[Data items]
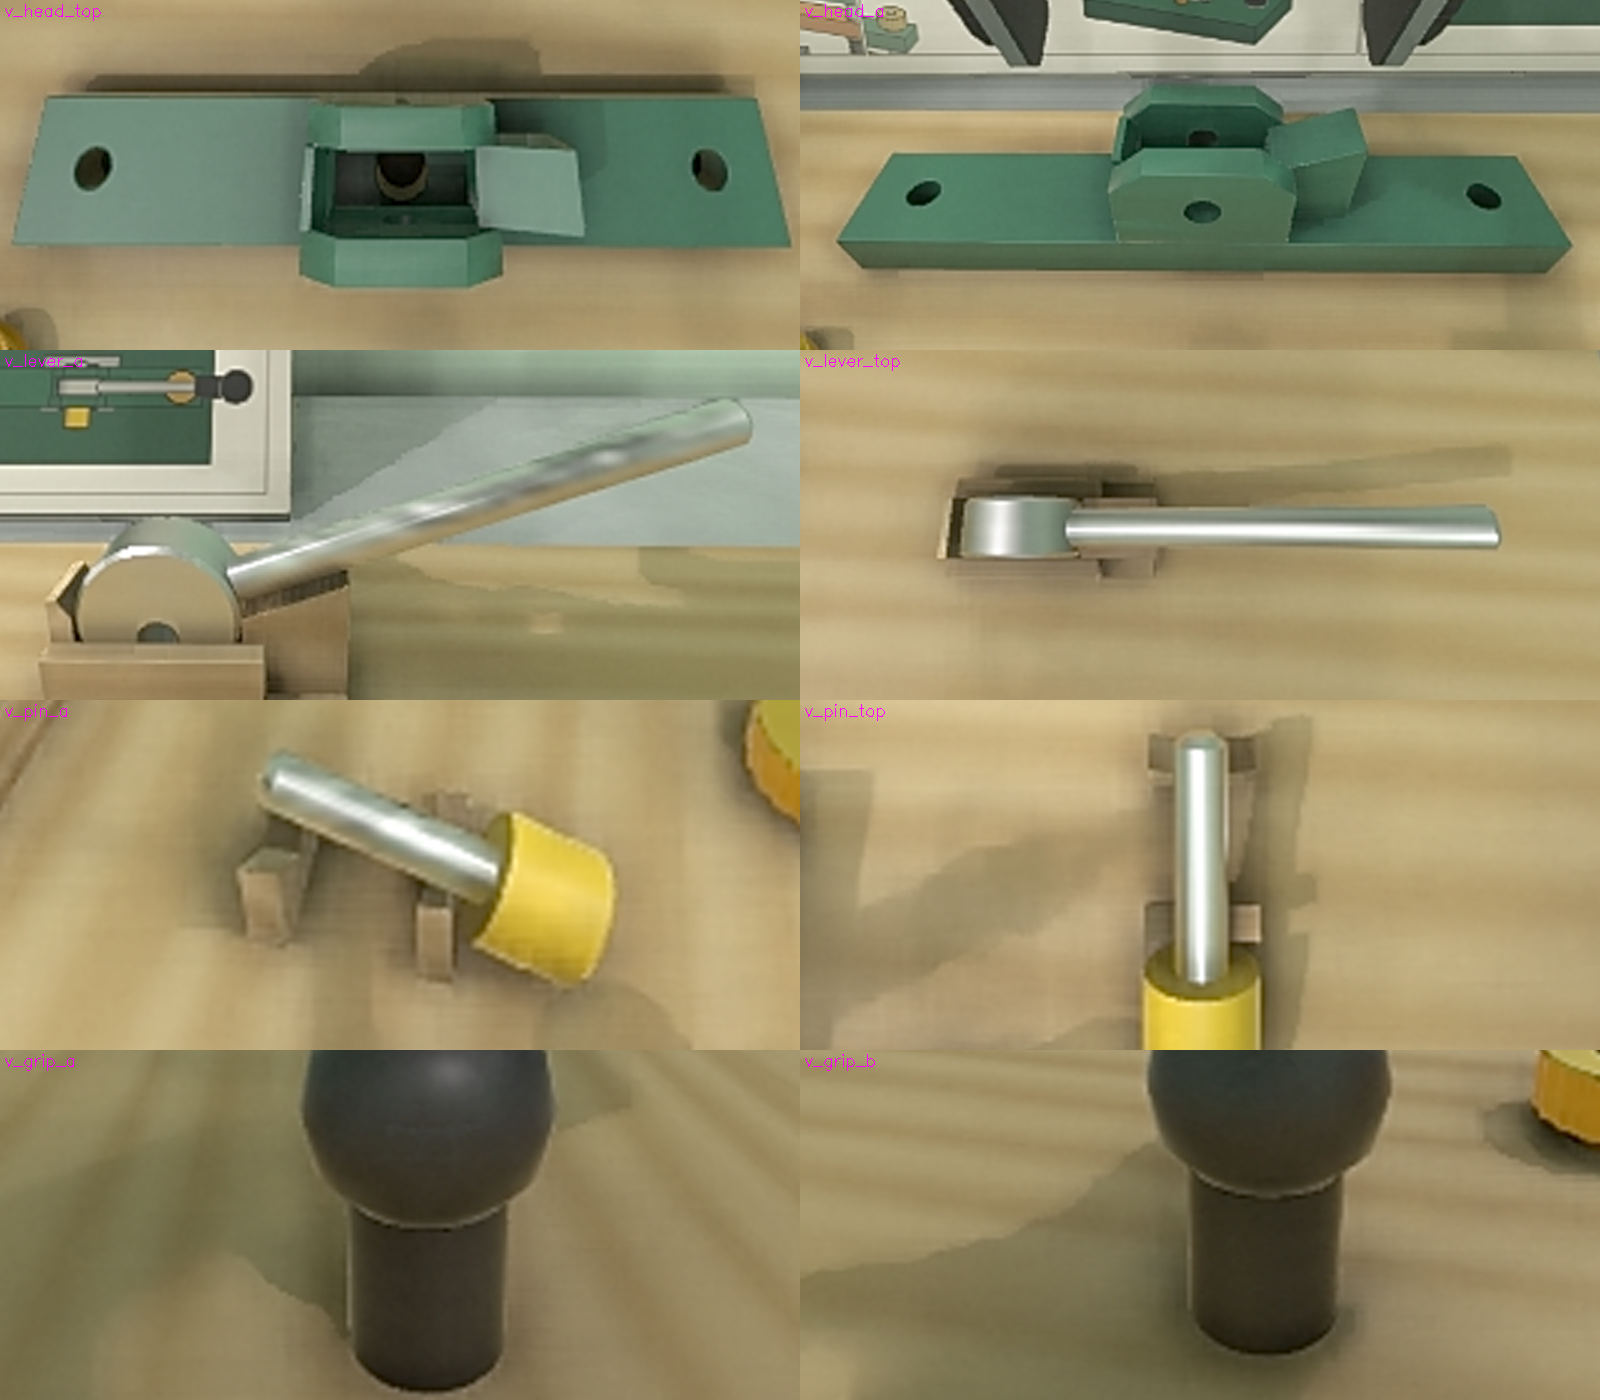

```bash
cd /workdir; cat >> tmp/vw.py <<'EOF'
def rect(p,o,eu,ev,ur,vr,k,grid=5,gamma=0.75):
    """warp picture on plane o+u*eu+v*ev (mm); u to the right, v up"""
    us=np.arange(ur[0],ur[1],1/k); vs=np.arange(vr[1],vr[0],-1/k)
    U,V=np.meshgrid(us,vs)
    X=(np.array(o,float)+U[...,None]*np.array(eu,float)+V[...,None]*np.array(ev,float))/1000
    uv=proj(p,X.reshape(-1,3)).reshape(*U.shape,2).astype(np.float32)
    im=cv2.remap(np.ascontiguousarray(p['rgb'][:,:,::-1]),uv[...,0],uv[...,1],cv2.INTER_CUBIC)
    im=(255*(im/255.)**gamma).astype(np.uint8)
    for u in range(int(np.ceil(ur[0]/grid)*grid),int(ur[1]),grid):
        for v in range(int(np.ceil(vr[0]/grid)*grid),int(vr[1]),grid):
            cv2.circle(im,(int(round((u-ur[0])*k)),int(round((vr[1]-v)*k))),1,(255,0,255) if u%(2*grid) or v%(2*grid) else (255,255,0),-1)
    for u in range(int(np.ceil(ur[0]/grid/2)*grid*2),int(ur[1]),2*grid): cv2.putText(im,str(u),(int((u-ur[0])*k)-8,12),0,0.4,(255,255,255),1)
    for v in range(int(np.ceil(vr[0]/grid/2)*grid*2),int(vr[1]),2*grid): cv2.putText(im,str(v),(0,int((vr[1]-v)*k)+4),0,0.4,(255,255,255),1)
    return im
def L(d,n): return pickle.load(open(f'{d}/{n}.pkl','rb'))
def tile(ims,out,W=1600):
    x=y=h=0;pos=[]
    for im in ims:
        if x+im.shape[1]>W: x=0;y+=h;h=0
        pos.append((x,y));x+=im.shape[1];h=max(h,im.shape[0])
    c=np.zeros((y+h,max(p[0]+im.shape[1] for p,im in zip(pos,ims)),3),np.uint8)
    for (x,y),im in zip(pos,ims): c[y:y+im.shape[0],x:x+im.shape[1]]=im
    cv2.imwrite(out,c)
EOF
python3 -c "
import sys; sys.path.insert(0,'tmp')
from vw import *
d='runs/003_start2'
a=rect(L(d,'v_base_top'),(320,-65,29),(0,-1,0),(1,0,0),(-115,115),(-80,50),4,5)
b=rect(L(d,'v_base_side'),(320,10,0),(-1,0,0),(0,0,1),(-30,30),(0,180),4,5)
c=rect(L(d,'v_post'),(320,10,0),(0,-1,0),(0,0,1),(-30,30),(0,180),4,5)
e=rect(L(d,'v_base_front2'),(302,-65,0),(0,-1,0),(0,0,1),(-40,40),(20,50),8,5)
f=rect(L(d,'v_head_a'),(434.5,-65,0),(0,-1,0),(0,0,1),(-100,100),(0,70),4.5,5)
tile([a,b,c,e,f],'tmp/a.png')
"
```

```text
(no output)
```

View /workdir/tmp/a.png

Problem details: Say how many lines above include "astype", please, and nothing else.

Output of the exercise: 2